Climate change is a reality many have to live with and its impact on the insurance industry has been massive. Many businesses and households in areas regularly affected by floods or fires now find themselves uninsurable and on the other side, businesses are dealing with huge losses. 

Swiss Re estimates the combined losses from wildfires worldwide equalled $14 billion in 2017 and flood damage from Hurricane Harvey alone caused economic losses of $85 billion. 

In the renewable industry, severe weather conditions, which are becoming more frequent, are a significant risk affecting insurance decisions, which in turn affects investment options and profitability across the sector. 

While there is great excitement in the electric vehicle market, the renewable energy industry which must power these vehicles has to protect and prepare itself for climate change and the vagaries of weather if it is to protect its profits in the long term. 

In the short term too, insurance products and warranties can make a huge difference to cash balances and risk, and therefore investment appetite. 

Only 40% of insurable natural catastrophes and man-made disasters are covered by insurance such as floods and fires. There is a growing protection gap as insurance companies and regulators demand more robust pricing models and capital management approaches. 

As climate change and natural disasters increase in frequency, some are asking if it is ever possible to ‘manage’ or insure something so elemental and powerful as nature.

There is however a new type of insurance, described as the ‘the next cool thing’, which is perfectly suited to the renewable market.
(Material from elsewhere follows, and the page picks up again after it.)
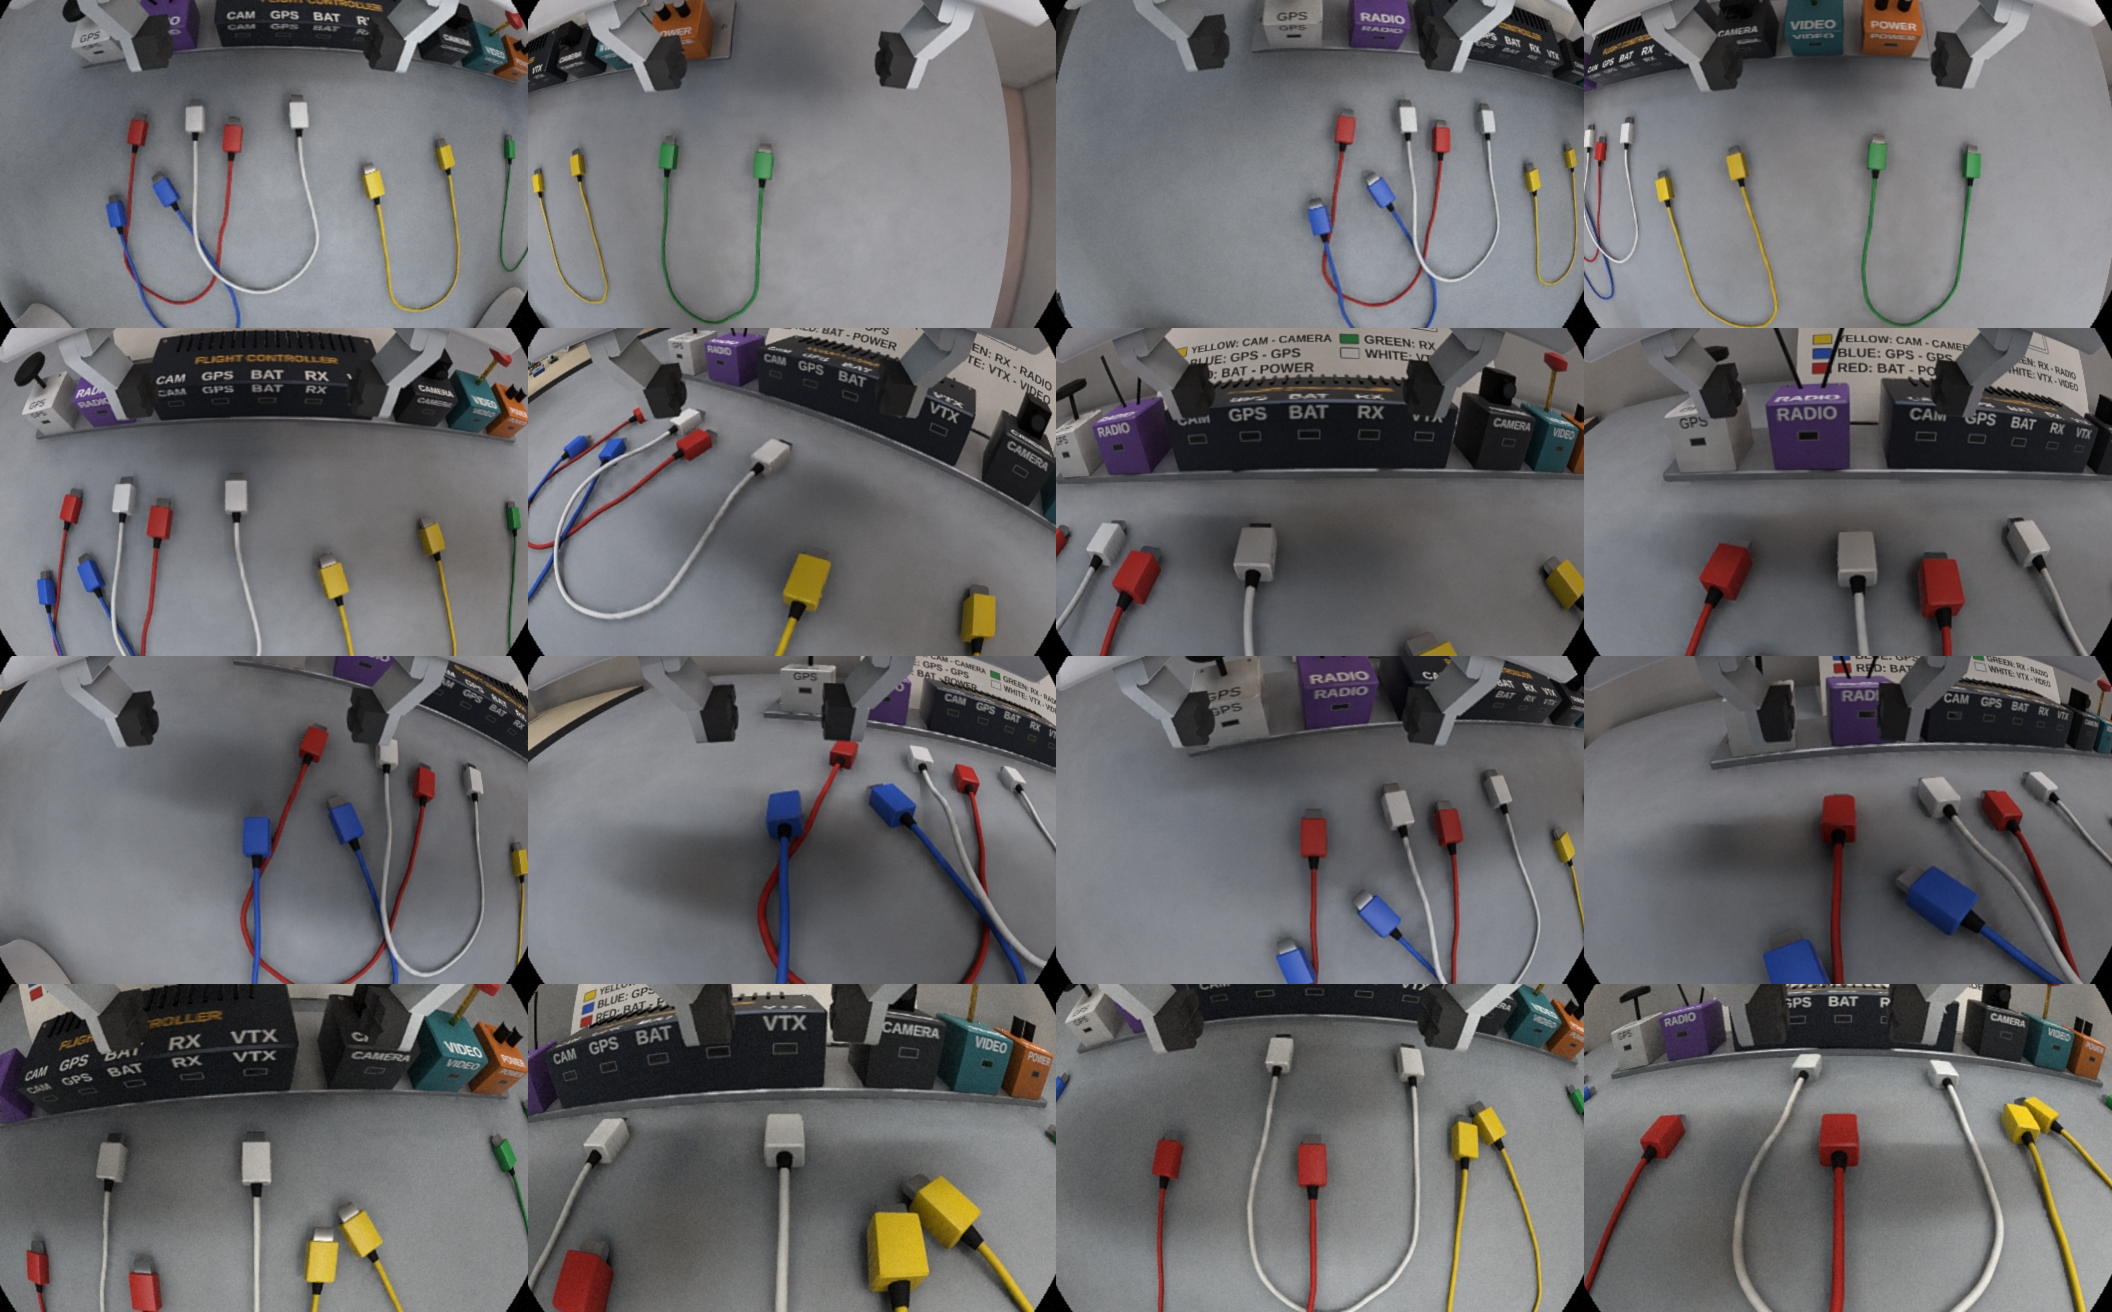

Called parametric insurance or index-based insurance it could transform the way insurance is bought and sold and the way we view natural weather events. 

Traditional insurance or warranty products are based around an agreement which says ‘We’ll pay out up to a non-pre-determined amount if x happens to you’. With parametric insurance you say ‘If X happens, you will be paid a predetermined amount.”

It sounds like a simple change in grammar but actually it’s a complete change in thinking and has only been possible with the advent of new technology and analytical skills. It is a simple, frictionless exchange which completely takes away the need for the burden of proof. 

The heart of parametric or index-based insurance is robust, highly granular external validating data. This is why it is developing so rapidly in the renewables industry because the quality of meteorological data, both in terms of frequency of reporting and spatial granularity has improved significantly.

While the validating or external data is vital for a parametric solution, it has to be combined with advanced AI and predictive analytics, as well as sector knowledge to give the holistic oversight needed to develop the appropriate index. Only through experience of the specific subject involved can the correct trigger event or index be selected. This must then be accessible in a data set which has enough cellular information for advanced analytics and predictive analysis. 

This combination of deep sector experience and advanced analytics skills means parametric insurance is the preserve of tech disruptors and agile new businesses. Traditional insurance industry giants are struggling to find the tech specialists able to build the new data sets and information management systems required.

The following example highlights the opportunities parametric insurance opens up. 

A football stadium roof is covered in solar panels. During the match, the fans’ electric cars and coaches are being charged with the electricity generated through the sun’s rays on the solar panels. If the sun doesn’t shine the parametric insurance pays out a pre-agreed event. 

The stadium can then use this payment to cover for the electricity it had to buy from other sources to charge the vehicles. Or it could use the payment for new hot dog stands. The key point is that a payment is made based on meteorological data, with no burden of proof from the client and no loss adjuster involved. The trigger event is the sun not shining, proven (and predicted) through third party data. 

A similar situation could involve wind turbine energy creation. Turbines can be damaged through too much wind. Rather than wait for wind damage to occur to trigger an insurance claim, parametric insurance would pay out when wind speed reached a certain level, removing the need to prove damage and the time and cost that this involves. 

The entire process is managed through one end-to-end system where the insurance is bought and sold online. Index terms are upfront and understood, payment for the cover is made online and following the trigger event, payment is automatically paid out, also online. A completely frictionless, streamlined insurance process.

It is the smooth simplicity, made possible through the most advanced data analytics and information systems, which has caused the industry to describe parametric insurance as ‘the next cool thing’.

Parametric insurance is already working to protect investment in the renewable energy sector, proving that there is a way to work with nature rather than against it which is surely the more sustainable route for the future.